In her new memoir, Burn Book, Kara Swisher cites a 2014 profile that dubbed her “Silicon Valley’s Most Feared and Well-Liked Journalist.” She might prefer to downplay the first and emphasize the second. Some people would switch that around. But there is no dispute about Swisher’s impact: When it comes to tech punditry, she’s at the top of the heap.

No tech journalist has built a bigger brand for herself. Her three-decade career is a study in hard work and uncommon confidence. She rose from being a reporter at The Washington Post to The Wall Street Journal’s internet reporter and then, in her biggest leap, the cofounder of the All Things D Conference and website with her revered mentor, tech reviewer Walt Mossberg. In one of their most famous interviews, she and Mossberg moderated a blissfully convivial joint session with lifetime rivals Bill Gates and Steve Jobs in 2007 that brought many in the audience to tears. Swisher and Mossberg left the Journal in 2013 and started the successful Code conference, with Swisher heading a news site. Her interviews can be tough, the most famous being with Mark Zuckerberg in 2010, when he was so rattled by the way Swisher and Mossberg pressed him on privacy that he literally sweated through his hoodie. In addition to interviewing the entire tech CEO pantheon, Swisher has tossed questions at figures in politics and culture—Hillary Clinton, Kim Kardashian, Maria Ressa, and so on. All the while Swisher has broken plenty of news, fueled by her deep sources. In the past few years, she has mastered the podcast medium with two hits—On With Kara Swisher, an interview show, and Pivot, with business professor Scott Galloway—as well as a coveted stint hosting HBO’s Succession podcast. Swisher also had a short, high-profile run as a New York Times op-ed columnist. She’s played herself on Silicon Valley and The Simpsons. Her current affiliations are with Vox and New York magazine, and she is a permanent panelist on The Chris Wallace Show, a CNN Saturday morning talkfest.
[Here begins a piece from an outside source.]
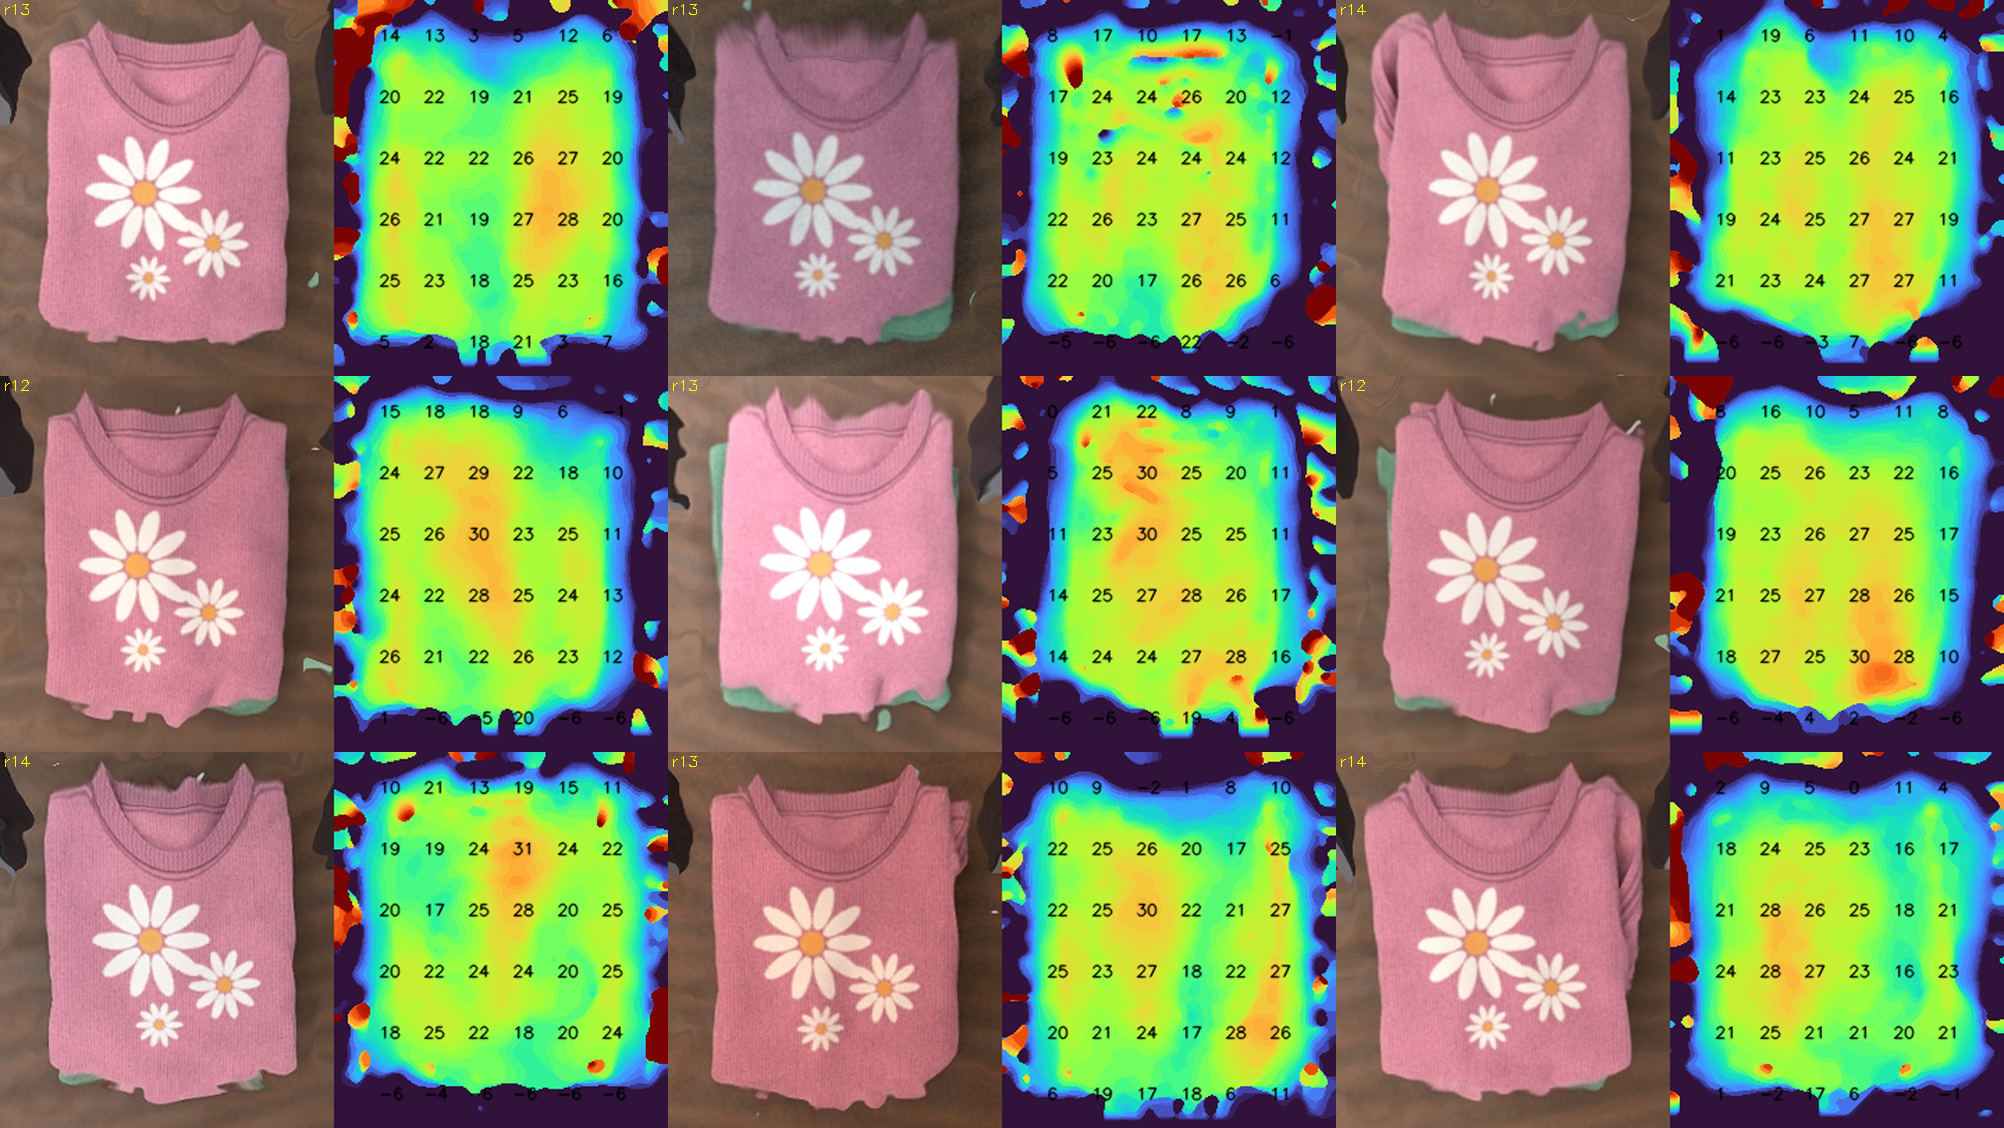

Despite the title, Burn Book is less a scorched-earth exposé than a primer for Swisher newbies and those who want to know the tech world from an insider perspective. On her podcasts she loves to riff on the big trouble she’s courting by revealing the skeletons in tech’s closet, but for her regular listeners there’s little in Burn Book that they won’t have already heard. (She explains that the title is a play on her Mean Girls reputation, a reference to the book of rumors written by the movie’s high school bullies, and that the cover shot of her face with her trademark Ray-Bans, a raging inferno reflected in the lenses, is kind of a joke.) In the memoir, Swisher slashes her way through the tech world like John Wick with a word processor, vanquishing vain CEOs and clueless legacy media bosses and emerging without a scratch. Those humbled bros include Elon Musk, a former pal who’s now a nemesis. But unlike Musk, who Swisher says recently declared her an “asshole,” most of the tech world still, well, likes and fears her. Other journalists dream of interviewing the likes of OpenAI CEO Sam Altman. At one stop on Swisher’s book tour, Altman is slated to interview her.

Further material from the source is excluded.